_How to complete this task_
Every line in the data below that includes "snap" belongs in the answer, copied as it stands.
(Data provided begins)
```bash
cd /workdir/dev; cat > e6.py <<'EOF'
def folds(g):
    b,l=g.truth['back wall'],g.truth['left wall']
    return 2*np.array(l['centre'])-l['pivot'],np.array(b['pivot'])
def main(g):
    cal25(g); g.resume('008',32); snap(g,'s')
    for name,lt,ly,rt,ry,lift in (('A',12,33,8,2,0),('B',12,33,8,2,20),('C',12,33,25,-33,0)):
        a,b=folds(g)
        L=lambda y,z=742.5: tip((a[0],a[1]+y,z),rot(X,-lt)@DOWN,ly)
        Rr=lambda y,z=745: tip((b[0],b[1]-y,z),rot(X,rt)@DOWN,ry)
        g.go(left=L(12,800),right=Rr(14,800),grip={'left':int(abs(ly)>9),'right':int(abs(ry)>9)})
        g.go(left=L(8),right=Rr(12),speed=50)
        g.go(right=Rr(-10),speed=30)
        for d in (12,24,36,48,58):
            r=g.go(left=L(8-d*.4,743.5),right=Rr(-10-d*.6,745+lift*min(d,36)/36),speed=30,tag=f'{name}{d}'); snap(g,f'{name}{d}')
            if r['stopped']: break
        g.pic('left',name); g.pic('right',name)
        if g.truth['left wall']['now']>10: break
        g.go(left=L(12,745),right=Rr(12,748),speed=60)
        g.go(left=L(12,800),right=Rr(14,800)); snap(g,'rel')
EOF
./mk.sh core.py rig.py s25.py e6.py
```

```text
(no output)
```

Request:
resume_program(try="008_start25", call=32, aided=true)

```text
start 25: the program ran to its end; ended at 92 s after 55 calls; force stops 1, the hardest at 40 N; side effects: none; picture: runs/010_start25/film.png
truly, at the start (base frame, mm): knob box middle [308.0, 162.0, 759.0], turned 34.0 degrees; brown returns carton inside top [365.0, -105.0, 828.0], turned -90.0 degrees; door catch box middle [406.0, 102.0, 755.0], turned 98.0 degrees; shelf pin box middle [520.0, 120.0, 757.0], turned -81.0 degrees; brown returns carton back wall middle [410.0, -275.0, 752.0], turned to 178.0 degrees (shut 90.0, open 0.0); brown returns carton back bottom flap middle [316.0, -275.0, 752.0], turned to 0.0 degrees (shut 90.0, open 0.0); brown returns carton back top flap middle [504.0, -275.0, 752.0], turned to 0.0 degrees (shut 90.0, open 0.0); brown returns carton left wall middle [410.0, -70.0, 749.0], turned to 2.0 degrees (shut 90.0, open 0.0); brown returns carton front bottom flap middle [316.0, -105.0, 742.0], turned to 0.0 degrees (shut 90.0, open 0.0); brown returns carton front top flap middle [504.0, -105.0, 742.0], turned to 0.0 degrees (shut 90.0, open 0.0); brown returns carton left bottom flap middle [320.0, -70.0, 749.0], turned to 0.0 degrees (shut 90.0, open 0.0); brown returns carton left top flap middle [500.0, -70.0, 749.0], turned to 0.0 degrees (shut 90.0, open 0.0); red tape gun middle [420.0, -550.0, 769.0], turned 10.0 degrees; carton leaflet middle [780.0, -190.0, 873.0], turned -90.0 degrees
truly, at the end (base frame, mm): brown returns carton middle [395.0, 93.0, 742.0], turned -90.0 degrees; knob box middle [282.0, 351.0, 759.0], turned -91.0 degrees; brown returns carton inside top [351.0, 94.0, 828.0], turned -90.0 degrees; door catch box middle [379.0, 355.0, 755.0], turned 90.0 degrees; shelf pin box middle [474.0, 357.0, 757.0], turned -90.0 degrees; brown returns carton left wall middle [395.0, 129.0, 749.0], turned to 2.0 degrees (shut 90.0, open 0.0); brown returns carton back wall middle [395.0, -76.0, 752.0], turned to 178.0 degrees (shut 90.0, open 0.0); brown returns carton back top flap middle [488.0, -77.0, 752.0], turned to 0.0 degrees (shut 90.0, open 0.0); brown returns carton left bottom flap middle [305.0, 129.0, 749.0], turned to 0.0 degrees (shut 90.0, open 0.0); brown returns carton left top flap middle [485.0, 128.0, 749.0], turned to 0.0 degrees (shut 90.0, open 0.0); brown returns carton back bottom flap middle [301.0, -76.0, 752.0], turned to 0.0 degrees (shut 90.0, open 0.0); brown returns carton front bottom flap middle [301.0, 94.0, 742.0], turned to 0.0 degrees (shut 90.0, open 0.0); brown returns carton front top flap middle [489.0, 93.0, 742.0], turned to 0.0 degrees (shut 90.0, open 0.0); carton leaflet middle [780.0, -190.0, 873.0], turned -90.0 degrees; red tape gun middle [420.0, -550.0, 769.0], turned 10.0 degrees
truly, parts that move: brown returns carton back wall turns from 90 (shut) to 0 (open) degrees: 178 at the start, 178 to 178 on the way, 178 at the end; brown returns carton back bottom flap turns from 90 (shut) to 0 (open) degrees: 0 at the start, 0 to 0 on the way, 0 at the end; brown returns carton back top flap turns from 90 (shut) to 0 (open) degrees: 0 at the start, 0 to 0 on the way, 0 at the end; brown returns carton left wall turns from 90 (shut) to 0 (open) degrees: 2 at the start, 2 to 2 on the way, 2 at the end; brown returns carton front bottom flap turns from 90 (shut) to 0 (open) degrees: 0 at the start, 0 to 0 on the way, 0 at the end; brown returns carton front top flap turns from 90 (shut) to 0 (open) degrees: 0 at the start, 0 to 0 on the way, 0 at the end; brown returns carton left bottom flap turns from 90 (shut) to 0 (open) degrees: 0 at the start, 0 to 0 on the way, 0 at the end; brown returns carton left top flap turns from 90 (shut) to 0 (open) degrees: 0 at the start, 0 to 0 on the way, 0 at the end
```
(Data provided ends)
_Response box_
    cal25(g); g.resume('008',32); snap(g,'s')
            r=g.go(left=L(8-d*.4,743.5),right=Rr(-10-d*.6,745+lift*min(d,36)/36),speed=30,tag=f'{name}{d}'); snap(g,f'{name}{d}')
        g.go(left=L(12,800),right=Rr(14,800)); snap(g,'rel')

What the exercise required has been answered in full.